Cherry’s tears had stopped entirely and she was bowed white-faced and dry-eyed by the time Morey had finished. He had spent himself; there was no violence left in him.
He stared dismally at Cherry for a moment, then turned wordlessly and stamped out of the house.
Marriage! he thought as he left.
He walked for hours, blind to where he was going.
What brought him back to awareness was a sensation he had not felt in a dozen years. It was not, Morey abruptly realized, the dying traces of his hangover that made his stomach feel so queer. He was hungry—actually hungry.
He looked about him. He was in the Old Town, miles from home, jostled by crowds of lower-class people. The block he was on was as atrocious a slum as Morey had ever seen—Chinese pagodas stood next to rococo imitations of the chapels around Versailles; gingerbread marred every facade; no building was without its brilliant signs and flarelights.
He saw a blindingly overdecorated eating establishment called Billie’s Budget Busy Bee and crossed the street toward it, dodging through the unending streams of traflfic. It was a miserable excuse for a restaurant, but Morey was in no mood to care. He found a seat under a potted palm, as far from the tinkling fountains and robot string ensemble as he could manage, and ordered recklessly, paying no attention to the ration prices. As the waiter was gliding noiselessly away, Morey had a sickening realization: He’d come out without his ration book. He groaned out loud; it was too late to leave without causing a disturbance. But then, he thought rebelliously, what difference did one more unrationed meal make, anyhow?
Food made him feel a little better. He finished the last of his profiterole an chocolate, not even leaving on the plate the uneaten one-third that tradition permitted, and paid his check. The robot cashier reached automatically for his ration book. Morey had a moment of grandeur as he said simply, “No ration stamps.”
Robot cashiers are not equipped to display surprise, but this one tried. The man behind Morey in line audibly caught his breath, and less audibly mumbled something about slummers. Morey took it as a compliment and strode outside feeling almost in good humor.
Good enough to go home to Cherry? Morey thought seriously of it for a second; but he wasn’t going to pretend he was wrong and certainly Cherry wasn’t going to be willing to admit that she was at fault.

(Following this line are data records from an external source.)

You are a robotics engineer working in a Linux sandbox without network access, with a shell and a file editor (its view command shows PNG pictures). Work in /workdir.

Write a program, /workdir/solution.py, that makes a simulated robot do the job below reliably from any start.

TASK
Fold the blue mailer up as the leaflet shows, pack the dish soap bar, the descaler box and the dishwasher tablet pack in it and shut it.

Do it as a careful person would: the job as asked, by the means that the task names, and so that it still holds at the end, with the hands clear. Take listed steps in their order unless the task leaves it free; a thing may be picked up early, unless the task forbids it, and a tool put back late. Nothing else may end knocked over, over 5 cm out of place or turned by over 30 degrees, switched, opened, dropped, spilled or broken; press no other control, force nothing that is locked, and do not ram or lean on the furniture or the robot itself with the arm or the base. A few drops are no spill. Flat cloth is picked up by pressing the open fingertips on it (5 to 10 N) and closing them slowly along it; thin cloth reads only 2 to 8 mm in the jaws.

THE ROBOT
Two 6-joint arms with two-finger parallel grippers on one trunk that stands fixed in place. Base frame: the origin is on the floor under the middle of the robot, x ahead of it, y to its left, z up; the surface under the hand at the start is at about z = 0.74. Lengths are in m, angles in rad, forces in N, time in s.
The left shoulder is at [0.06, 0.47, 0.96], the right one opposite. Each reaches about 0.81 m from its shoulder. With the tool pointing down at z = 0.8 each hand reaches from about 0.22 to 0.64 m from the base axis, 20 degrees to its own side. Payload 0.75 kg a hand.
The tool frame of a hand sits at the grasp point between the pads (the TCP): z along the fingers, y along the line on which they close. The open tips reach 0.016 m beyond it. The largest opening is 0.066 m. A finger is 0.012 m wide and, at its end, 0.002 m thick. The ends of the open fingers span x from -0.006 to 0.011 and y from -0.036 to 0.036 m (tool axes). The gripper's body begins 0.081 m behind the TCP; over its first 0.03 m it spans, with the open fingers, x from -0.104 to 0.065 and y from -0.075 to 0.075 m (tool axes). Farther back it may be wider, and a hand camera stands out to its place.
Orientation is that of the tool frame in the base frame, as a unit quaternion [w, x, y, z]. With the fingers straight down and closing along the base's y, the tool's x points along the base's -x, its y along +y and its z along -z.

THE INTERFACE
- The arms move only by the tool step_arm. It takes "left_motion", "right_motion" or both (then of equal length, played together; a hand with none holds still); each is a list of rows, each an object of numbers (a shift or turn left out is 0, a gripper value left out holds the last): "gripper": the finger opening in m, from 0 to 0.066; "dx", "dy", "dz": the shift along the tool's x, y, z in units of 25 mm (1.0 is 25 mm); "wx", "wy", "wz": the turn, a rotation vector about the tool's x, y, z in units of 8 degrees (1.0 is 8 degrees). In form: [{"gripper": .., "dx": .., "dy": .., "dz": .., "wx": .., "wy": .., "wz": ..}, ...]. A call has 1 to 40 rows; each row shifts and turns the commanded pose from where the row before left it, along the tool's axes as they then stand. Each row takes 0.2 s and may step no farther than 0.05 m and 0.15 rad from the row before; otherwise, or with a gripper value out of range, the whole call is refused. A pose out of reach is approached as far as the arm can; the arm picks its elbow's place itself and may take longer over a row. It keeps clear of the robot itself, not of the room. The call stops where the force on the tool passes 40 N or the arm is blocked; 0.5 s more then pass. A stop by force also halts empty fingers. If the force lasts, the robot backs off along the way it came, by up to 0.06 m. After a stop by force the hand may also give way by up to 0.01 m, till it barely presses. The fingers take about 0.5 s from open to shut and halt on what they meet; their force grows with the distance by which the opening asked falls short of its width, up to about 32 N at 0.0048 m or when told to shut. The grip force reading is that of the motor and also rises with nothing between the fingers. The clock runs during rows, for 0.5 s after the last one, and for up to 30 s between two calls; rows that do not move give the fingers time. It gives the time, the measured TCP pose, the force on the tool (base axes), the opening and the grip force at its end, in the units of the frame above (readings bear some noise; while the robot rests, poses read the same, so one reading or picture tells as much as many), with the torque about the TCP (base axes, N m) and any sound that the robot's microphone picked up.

Besides, Morey told himself grimly, she was undoubtedly asleep. That was an annoying thing about Cherry at best: she never had any trouble getting to sleep. Didn’t even use her quota of sleeping tablets, though Morey had spoken to her about it more than once. Of course, he reminded himself, he had been so polite and tactful about it, as befits a newlywed, that very likely she hadn’t even understood that it was a complaint. Well, that would stop!
Man’s man Morey Fry, wearing no collar ruff but his own, strode determinedly down the streets of the Old Town.
“Hey, Joe, want a good time?”
Morey took one unbelieving look. “You again!” he roared.
The little man stared at him in genuine surprise. Then a faint glimmer of recognition crossed his face. “Oh, yeah,” he said. “This morning, huh?” He clucked commiseratingly. “Too bad you wouldn’t deal with me. Your wife was a lot smarter. Of course, you got me a little sore, Jack, so naturally I had to raise the price a little bit.”